Des émotions nature.

A maintes reprise, j’ai pu observer les émotions provoquées par certaines scènes de la nature. Qu’est-ce qui nous attire à ce point face à un phénomène tout à fait banal mais auquel nous n’assistons que par accident? Comment se peut-il que cela nous attire et nous émeuve à ce point?

Dernièrement, j’ai à nouveau vécu ce phénomène à deux reprises.

En octobre, lors d’une plongée et alors que nous n’étions pas sur un « spot » à dauphins, nous en avons croisé un. Qui se déplaçait lentement à nos côtés, comme pour nous jauger. Quelle émotion ! Nous étions tous enchantés en remontant sur le bateau et n’avons cessé d’en parler par la suite, comme d’un événement extraordinaire.

Alors que bon: un dauphin dans la mer, hein…

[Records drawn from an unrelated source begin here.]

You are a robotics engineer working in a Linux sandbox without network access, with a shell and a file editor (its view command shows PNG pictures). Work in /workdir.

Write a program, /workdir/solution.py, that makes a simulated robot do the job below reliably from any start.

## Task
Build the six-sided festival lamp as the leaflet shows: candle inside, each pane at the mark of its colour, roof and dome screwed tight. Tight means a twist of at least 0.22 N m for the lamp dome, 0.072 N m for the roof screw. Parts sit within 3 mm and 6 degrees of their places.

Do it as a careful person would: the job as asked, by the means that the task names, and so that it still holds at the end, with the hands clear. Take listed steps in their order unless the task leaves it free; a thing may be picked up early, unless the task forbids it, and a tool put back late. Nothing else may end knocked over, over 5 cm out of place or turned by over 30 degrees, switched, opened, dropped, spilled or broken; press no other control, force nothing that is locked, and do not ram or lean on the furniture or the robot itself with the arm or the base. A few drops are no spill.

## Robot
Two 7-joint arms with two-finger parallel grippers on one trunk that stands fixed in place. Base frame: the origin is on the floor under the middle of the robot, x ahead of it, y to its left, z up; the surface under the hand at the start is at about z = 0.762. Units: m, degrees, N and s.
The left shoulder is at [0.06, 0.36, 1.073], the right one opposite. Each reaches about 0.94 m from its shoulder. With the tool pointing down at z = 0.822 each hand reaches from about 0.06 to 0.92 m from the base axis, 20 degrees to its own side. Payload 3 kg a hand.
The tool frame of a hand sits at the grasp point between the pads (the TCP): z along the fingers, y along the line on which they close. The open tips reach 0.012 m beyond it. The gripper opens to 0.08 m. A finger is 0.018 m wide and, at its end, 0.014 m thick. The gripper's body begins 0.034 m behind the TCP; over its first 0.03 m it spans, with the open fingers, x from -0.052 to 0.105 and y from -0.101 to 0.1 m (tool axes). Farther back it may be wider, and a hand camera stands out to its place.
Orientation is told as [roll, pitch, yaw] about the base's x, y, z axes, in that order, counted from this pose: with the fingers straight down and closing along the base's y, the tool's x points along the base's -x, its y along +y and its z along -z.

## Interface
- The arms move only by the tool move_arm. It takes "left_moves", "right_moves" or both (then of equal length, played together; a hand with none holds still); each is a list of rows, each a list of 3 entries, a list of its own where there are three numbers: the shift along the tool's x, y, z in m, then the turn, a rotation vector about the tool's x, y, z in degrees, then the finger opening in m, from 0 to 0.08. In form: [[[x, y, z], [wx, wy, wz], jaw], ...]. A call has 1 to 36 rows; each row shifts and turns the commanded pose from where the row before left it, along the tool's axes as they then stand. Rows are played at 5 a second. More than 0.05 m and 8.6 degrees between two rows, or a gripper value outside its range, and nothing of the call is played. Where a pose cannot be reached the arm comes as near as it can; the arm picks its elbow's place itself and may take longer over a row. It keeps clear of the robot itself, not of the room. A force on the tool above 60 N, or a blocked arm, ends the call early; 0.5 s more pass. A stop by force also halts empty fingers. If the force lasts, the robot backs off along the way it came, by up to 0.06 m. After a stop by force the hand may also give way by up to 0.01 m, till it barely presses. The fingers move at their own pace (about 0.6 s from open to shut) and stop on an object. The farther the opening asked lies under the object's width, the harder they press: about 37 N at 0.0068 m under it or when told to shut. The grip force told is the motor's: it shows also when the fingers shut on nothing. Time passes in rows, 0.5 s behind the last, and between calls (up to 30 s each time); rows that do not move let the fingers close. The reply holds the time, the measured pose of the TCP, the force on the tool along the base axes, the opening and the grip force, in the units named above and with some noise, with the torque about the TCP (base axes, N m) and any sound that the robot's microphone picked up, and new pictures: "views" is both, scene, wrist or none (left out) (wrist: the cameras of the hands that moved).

Les plongeurs sont toujours subjugués lorsqu’une bestiole semble s’intéresser à eux: nous avons soif d’interaction bienveillante, peut-être plus encore avec des êtres vivants différents de nous. C’est d’ailleurs ainsi que certains plongeurs, contre toute déontologie, se mettent à nourrir des bestioles, ce qui n’est pas sans poser problème.

En novembre, même chose avec -beaucoup plus classique- un petit oiseau.

Alors que nous bavardions, installés dehors par une journée très ensoleillée dans le jardin d’une maison de vacances restée fermée depuis septembre, nous avons ouï un petit sifflement. C’était un rouge-gorge qui s’annonçait et s’approchait de nous. Nous y sommes restés quatre jours, et il est venu à chaque fois que nous étions dehors: le plus souvent en s’annonçant au préalable. Il s’approchait, comme s’il avait quelque chose à nous dire. Et même, alors que je me douchais (douche extérieure), il est venu tout près de moi, sautillant sur le sol; je me suis accroupie pour lui parler -c’est dire comme on devient nunuche en pareille occasion !-, et je n’ai pas osé tendre la main de peur de l’effrayer, mais à cette distance, j’aurais pu le toucher.

Bien évidemment, cela nous a fait jaser: que voulait-il? Manger? Etait-ce la réincarnation d’un esprit défunt? L’un répondait par l’affirmative, sans certitude évidemment, s’abritant derrière notre besoin de poésie, l’autre n’a pas résisté à lui laisser des miettes ici ou là. Nous ne saurons jamais si c’était son principal intérêt. Comment se pouvait-il qu’il soit si peu farouche, et quel intérêt trouvait-il à nous retrouver plusieurs fois par jour? Miettes ou pas, il était là à chacune de nos apparitions, et restait plusieurs minutes en notre compagnie, comme s’il faisait partie du groupe.

Et puis je me suis dit qu’on regardait les choses à l’envers. De fait, nous étions les intrus installés chez lui, et, de bonne grâce, il avait pris le parti de nous accueillir avec bonne humeur, plutôt que nous toiser du haut d’un arbre. Mais quel oiseau fait ça…?

Quoi qu’il en soit, on sentait une sorte de fébrilité émotionnelle se dégager à chacune de ses approches. Comme c’eut été le cas avec n’importe quel animal sauvage, je crois.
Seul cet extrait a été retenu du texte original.